Most originalists today would say they adhere to an “original public meaning”—interpreting the document as it was understood by the broader public, not just the Framers. But this hardly clarifies things. Which public are we talking about? The people formally allowed to vote for delegates at state ratification conventions, which up until Reconstruction mostly meant white men? And what sources should we use to discern “public meaning”? Should we focus on pamphlets advocating for the Constitution’s adoption, like the Federalist Papers, which cast the document in the best possible light? Or should we put more trust in its staunchest critics, the Anti-Federalists, who, ironically enough, were largely responsible for the Constitution’s best-known parts: the first 10 amendments, or Bill of Rights, which include protections for freedom of speech and the right to bear arms.

All these debates might have been confined to law journals and classrooms were it not for the fact that we now have a Supreme Court dominated by conservatives, most of whom subscribe to some form of originalism. The response of many liberal pundits has been, as it often has, to argue that originalism is just conservative politics masquerading as history. But a few legal scholars have argued that liberals should embrace originalism themselves. Since the 1990s, Akhil Reed Amar, a law professor at Yale, has been the most prominent liberal scholar to take this view, and, in a series of popular histories since then, he has argued, either implicitly or explicitly, that a careful reading of the Constitution’s history would support many liberal outcomes.

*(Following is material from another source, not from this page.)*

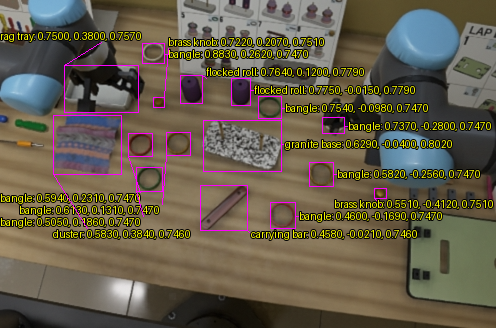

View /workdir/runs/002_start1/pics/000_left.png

In his latest, Born Equal: Remaking America’s Constitution, 1840–1920, the second in a proposed trilogy on the Constitution’s history, Amar traces the origins of the Reconstruction amendments—the Thirteenth Amendment, abolishing slavery in 1865; the Fourteenth Amendment, establishing birthright citizenship, due process, and equal protection in 1868; and the Fifteenth Amendment, granting Black men the vote in 1870—along with the Nineteenth Amendment, which extended suffrage to women in 1920. His central argument is that these amendments succeeded because their advocates framed them as fulfillments of the nation’s founding texts, above all the Declaration of Independence’s claim that “all men are created equal.” By rooting their arguments in the Declaration and interpreting the Constitution as the Founders supposedly intended, figures like Lincoln—the book’s central hero—emerge as the first true “originalists.”

Amar’s message is hardly subtle: Liberals and progressives who try to advance equality by dismissing the Founders and the Constitution misunderstand history. The nation’s greatest strides toward equality haven’t come in spite of the Founders’ words, he suggests, but through liberals’ fidelity to them. That’s a debatable claim on legal terms, but is it even good history?

In Amar’s telling, the Declaration of Independence—250 years old this year—is the truest expression of the Founders’ ideals. Language from its soaring preamble was quickly appropriated for new state constitutions written during the American Revolution. On the eve of the Civil War, most Northern states had adopted some version of its assertion that “all men are created equal” in their constitutions, and Northern judges and lawmakers often cited this legally binding language to justify gradual emancipation. When Lincoln invoked the Declaration to validate his........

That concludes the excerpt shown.